Is Spam In That Internet Marketing Course?
It hit me right there between the eyes. Erectile Dysfunction.
No, I’m not talking about me not being able to perform. I’m talking about spam. You know the ones. The subject line says something like “Pizza for two” and the ad shows a picture of a beautiful woman holding her favorite toy, smiling like the cat who ate the canary. They want me to buy their pills. But I don’t need them.
The next one bopped me on the nose. Another come on. Spam about something I don’t need, asking me to get my tires rotated, or something like that. As if I could do that through e-mail.

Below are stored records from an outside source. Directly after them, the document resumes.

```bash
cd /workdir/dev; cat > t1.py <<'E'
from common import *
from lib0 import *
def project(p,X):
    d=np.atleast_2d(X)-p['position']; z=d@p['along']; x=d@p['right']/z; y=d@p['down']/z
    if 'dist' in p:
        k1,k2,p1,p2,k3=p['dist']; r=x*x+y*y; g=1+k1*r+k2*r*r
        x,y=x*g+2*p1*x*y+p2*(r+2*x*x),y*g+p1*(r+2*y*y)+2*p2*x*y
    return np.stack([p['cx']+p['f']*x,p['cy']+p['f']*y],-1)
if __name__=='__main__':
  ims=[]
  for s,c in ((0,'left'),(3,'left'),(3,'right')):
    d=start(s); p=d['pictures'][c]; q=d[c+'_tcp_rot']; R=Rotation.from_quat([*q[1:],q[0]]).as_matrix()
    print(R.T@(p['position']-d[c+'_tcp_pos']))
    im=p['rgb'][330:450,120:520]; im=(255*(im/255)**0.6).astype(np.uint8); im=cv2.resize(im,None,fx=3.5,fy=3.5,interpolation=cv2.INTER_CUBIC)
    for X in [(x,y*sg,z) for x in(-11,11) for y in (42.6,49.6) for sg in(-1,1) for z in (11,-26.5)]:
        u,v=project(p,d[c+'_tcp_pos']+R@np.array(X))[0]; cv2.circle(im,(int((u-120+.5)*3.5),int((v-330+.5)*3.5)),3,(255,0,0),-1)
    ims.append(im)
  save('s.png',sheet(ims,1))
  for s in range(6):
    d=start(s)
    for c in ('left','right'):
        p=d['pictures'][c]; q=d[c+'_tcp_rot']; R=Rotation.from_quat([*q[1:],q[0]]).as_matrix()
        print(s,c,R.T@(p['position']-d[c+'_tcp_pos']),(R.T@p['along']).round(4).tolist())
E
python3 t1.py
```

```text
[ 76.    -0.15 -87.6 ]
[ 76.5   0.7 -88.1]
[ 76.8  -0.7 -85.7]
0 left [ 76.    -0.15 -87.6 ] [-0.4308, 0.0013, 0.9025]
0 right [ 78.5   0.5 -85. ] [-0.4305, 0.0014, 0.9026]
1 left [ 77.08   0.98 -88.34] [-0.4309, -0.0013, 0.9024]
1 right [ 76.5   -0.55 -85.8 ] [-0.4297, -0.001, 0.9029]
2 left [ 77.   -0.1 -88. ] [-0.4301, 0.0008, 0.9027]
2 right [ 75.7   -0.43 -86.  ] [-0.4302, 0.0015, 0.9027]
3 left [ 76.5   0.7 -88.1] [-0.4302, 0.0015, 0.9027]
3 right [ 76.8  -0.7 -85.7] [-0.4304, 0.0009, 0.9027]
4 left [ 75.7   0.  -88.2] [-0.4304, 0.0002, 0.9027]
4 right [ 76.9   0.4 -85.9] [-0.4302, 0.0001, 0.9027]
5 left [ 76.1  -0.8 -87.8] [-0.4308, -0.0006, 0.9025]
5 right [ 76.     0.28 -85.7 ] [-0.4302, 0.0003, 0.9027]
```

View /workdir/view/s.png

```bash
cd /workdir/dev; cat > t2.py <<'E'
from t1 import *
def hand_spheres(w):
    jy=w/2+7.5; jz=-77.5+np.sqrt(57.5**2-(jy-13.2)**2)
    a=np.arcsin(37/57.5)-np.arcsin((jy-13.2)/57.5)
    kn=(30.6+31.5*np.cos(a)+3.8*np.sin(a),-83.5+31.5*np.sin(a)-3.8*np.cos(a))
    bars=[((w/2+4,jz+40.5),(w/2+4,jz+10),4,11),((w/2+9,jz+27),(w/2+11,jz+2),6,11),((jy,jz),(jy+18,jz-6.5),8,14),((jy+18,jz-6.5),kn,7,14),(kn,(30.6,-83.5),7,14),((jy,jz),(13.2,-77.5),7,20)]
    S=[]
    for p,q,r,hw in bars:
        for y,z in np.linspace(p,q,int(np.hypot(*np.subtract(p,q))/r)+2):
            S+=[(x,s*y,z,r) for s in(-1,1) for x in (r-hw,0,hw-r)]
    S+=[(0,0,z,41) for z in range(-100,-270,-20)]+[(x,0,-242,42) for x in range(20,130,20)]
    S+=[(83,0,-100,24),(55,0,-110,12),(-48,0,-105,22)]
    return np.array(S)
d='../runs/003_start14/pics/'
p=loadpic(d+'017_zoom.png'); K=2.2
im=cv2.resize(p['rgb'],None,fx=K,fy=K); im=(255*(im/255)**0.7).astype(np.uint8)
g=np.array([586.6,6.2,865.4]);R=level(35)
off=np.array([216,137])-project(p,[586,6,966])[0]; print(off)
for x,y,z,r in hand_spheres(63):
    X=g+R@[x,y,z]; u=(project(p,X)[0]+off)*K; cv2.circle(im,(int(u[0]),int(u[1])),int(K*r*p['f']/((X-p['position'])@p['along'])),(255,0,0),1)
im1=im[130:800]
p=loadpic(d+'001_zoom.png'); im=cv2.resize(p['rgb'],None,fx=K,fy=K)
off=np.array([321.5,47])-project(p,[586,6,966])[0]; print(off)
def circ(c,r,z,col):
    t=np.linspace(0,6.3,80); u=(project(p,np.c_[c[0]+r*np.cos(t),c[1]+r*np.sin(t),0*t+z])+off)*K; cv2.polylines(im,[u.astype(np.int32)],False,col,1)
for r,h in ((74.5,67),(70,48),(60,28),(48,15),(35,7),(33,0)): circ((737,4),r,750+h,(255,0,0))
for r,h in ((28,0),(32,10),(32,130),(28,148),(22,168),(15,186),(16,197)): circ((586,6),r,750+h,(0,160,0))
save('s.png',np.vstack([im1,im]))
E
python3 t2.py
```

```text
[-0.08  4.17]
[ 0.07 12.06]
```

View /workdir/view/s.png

Then, I got a busted lip. The guy actually wanted to teach me how to do Internet marketing. I nearly fell off my chair in laughter. There was no opt-out option, no “Unsubscribe me from this list” link, no “No Thanks” button. Heck, it didn’t even come from a real address. In fact, there was no address at all in the “From” box so Outlook wouldn’t let me add it to my Junk Mail list. I thought, “Do you teach about the spam laws in your Internet marketing course?” Guess not.
It’s getting out of hand. All these spam messages. If you took out the petering out ads, porn, online gambling, and come ons from desperate Internet marketing gurus there might not be any spam at all. That’s the sad state of the global Information Superhighway. I thought the SPAM-ACT was supposed to cut down on spam. I think there’s more today than ever. That alone is reason not to do it. Want more? Here’s the list:
- Spam doesn’t produce many orders
- It’s illegal
- It’s annoying
- It doesn’t close sales
- There’s a reason they call it spam
- Spam is ineffective advertising
- Takes too much time to produce the spam material for such a small return
- Spam produces the least amount of traffic and sales of all the Internet marketing tactics
- Did I mention spam is illegal and ineffective?
- I’ll say it again, spam doesn’t work
If you must engage in some form of e-mail marketing, stay away from spam. It’s illegal, annoying, and doesn’t work. Besides, you’ll get a bad reputation and when you do something that does work, people who know about your spam days won’t want to do business with you. How many more reasons do you need?




Spam is to today what the proverbial slimey, sneaky used car sales tactics were to yesteryear…
Honestly, you’d have to be slimey, sneaky, and probably stupid to use spam to market…
~Adam
The biggest problem with spam IMHO is that it uses up a lot of bandwidth actually slowing the entire internet down.
If it wasn’t for that, I wouldn’t even care about it at all. We get junk mail in our snail mail box all the time, yet there is no Anti-Junkmail Act. They use up trees to send that stuff out.
It’s simple to delete spam. I have to actually wad up and throw away junkmail and take the trash out.
Anyone dumb enough to buy from a spammer deserves what they get. Well, if they really really need to enlarge something, maybe that’s okay.
Yes Sylvia, like the comment you made here. Great example.